Another company, Nisshinbo in Japan, has found that ionic liquids can make excellent electrolytes for storing energy. Nisshinbo has developed an electric double layer capacitor (EDLC) that uses the ionic liquid [DEME-BF.sub.4] as the electrolyte. '[DEME-BF.sub.4] is a better electrolyte compared to [typical] solid ones, especially in long term use,' says Gen Masuda, senior research associate at Nisshibo. 'Where other solid electrolytes often solidify out of the electrolyte, lowering performance, [DEME-BF.sub.4] does not.'

These capacitors have a very high energy density and Masuda's group has run a small buggy for 10km on only a 1 minute charge (Electrochim Acta 2004, 49, 3603). Nisshinbo has now commercialised this technology and the capacitors are finding their way into hybrid cars and trains where the EDLCs are continually recharged by braking which turns kinetic energy into electrical energy.

Soak up the sun

And ionic liquids are being exploited for other power applications. The ColorSol consortium is combining several European companies' manufacturing skills with expertise from the Fraunhofer Institute for Solar Energy Systems to produce dye-sensitised solar cells (DSCs). These cells use a light-harvesting dye, immobilised on nanocrystalline titanium dioxide. But to allow the dye to transfer its energy, an electrolyte is needed and ionic liquids once again fit the bill. Whereas other electrolytes tend to evaporate as they heat up in the sun, ionic liquids do not. Andreas Hinsch, project leader at Fraunhofer Institute for Solar Energy Systems, says that this is very important for sealed systems like DSCs where electrolyte evaporation can break the seal, damaging the solar panel. The market for ionic liquids in DSCs is expected to reach 13-26m [euro] by 2012.

DSCs have several advantages over photovoltaic cells as they work better in low light and are transparent, so can be incorporated in windows or even beach parasols. Hinsch says that large buildings have potentially a huge area to install these cells. 'These solar cells combine aesthetics with energy production,' he adds.
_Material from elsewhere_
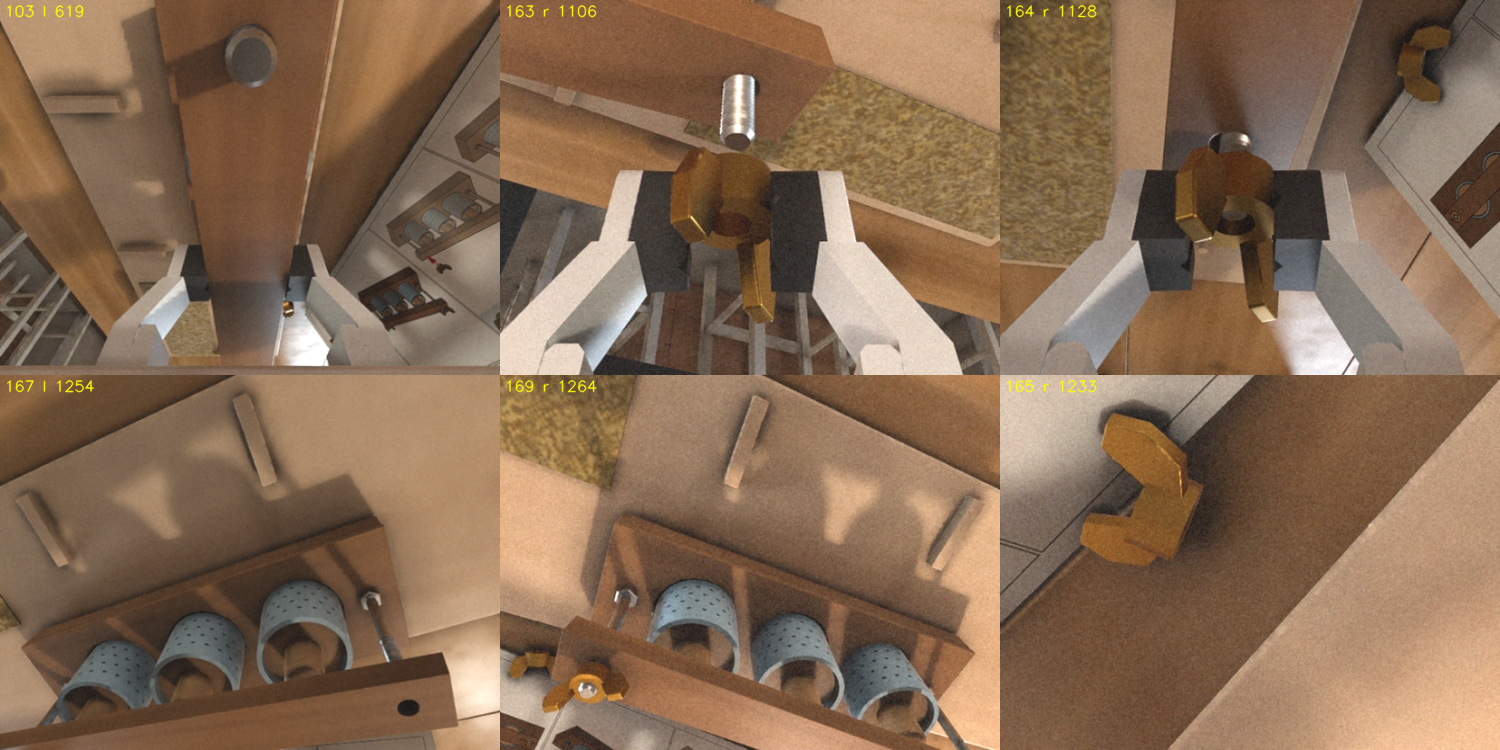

However, problems may still remain for ionic liquids. Ionic liquids' high viscosity, compared with classical molecular solvents, means that pumping large volumes of them about is difficult. 'To get around this problem you need to find clever new ways to do things--new approaches, new materials and that adds cost,' Winterton points out. The other issue is what to do with the ionic liquid once it's served its purpose as recycling them is still problematic. But Seddon remains upbeat about ionic liquids' potential. 'Wherever a liquid is being used an ionic liquid could be doing the job better,' he says.

Ionic liquids explained

* Ionic compounds like table salt melt at over 800[degrees]C, whereas ionic liquids have melting points below 100[degress]C, And many of the ionic liquids that are piquing chemists' interest are liquid at room temperature.

* The reason they are liquid is the size and shape of their ions. The sodium and chloride ions in table salt are very similar in size and pack together tightly to create a solid crystal. Ionic liquids, on the other hand, are made up of asymmetric ions of varying shapes and sizes and it is this disorganised structure that makes them liquid.